Uma tristeza para Alice, ainda jovem de seus trinta e poucos anos. Jurou que não casava mais. Entretanto, com mais um filho - este de Manuel Ferreira – e um grande patrimônio em terras para administrar, foi aconselhada por um parente a se casar novamente, pois não tardaria a ter suas fazendas saqueadas.

- Mas casar com quem?

Manuel Carvalho era um jovem comerciante, quinze anos mais novo que Alice – que já passava dos 35 -, muito bonito e promissor. Foi a indicação do parente que, agora, entretanto, não podia mais impor um marido a ela, mas apenas indicar.

Alice foi à bodega de Manuel Carvalho que ficava em frente à sua residência na pequena São Miguel (RN). Ela já havia percebido os flertes do rapaz, mas desviava o olhar sempre que ele insistia em ir à frente da loja quando a via na janela.

Quando chegou lá, Manuel era só sorrisos para com a viúva. Encostada num canto perto do balcão, uma caixa chamou a atenção de Alice. Estava cheia de louças e utensílios de cozinha. Manuel Carvalho havia desfeito recentemente o noivado com uma moça da cidade e alguns objetos ainda permaneciam na caixa.
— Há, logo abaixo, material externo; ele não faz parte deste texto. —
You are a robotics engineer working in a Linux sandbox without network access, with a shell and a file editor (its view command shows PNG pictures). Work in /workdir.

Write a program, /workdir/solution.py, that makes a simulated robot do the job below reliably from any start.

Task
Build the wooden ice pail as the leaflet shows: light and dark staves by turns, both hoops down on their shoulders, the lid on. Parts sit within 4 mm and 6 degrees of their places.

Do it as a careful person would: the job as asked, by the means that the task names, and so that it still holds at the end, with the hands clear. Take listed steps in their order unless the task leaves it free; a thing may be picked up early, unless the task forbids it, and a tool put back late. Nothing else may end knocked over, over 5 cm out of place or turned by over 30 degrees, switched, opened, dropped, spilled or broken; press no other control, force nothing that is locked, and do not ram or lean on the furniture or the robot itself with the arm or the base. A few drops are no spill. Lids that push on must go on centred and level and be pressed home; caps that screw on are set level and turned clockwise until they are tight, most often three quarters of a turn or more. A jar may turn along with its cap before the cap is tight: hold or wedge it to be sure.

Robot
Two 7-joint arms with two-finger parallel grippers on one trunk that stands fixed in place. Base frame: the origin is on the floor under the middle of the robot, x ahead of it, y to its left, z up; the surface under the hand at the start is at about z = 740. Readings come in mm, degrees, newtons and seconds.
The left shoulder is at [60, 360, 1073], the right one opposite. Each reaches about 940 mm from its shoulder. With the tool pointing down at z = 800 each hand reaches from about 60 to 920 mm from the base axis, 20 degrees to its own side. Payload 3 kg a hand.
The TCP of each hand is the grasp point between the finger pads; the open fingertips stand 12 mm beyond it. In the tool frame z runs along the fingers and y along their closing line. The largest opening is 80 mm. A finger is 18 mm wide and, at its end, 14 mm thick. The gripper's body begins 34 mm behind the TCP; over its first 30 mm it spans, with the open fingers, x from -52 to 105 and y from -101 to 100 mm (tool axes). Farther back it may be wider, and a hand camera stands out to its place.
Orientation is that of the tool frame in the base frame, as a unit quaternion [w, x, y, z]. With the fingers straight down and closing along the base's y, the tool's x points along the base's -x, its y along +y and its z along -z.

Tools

- O que são estas coisas? – Perguntou Alice. – O senhor vai se casar?
- Vou sim. – Respondeu todo galante.
- E eu posso saber com quem o senhor pretende se casar?
- É com a senhora mesmo.

Manuel pensou que surpreenderia a jovem senhora com sua afirmação, mas tomou um susto quando ela lhe respondeu segura:

- Só se for hoje mesmo. Um casamento à americana, a meia-noite na sacristia da Igreja, só o senhor e eu e as testemunhas, o senhor topa?

Sabe aqueles três segundos na vida da gente que fazem a enorme diferença pelo resto das nossas vidas? Pois foram estes os três segundos de Manuel Carvalho, mas foram muito mais do que ele precisava para responder.

- Topo.

E se casaram, em 29 de setembro de 1938, naquela Igrejinha lá de cima, hoje reformada.

Ah, Manuel Carvalho conta, ainda, que passou vários dias recebendo a visita de Tiburcinho Sacristão, que ia lá na bodega a mando do padre, sempre para receber por uma taxa, por conta do casamento “à americana”.

- Era taxa de urgência, de pendência, de anuência... Haja paciência!!! Um dia, fui lá na Igreja e chamei o Padre. Olha aqui, disse eu pra ele, o senhor me diga aí quanto é que eu lhe devo que eu vou lhe pagar agora é tudo de uma vez. Vamos acabar com esse negócio de Tiburcinho estar todos os dias lá na bodega catando dinheiro, que com isso aí já se vai uma fortuna.

O padre se aquietou e deu-se por satisfeito com mais alguns réis. Este mesmo padre batizou seis dos dez filhos que Alice teve com Manuel Carvalho. Os outros quatro não sobreviveram.

Alice nasceu em 1903 e morreu aos 67 anos.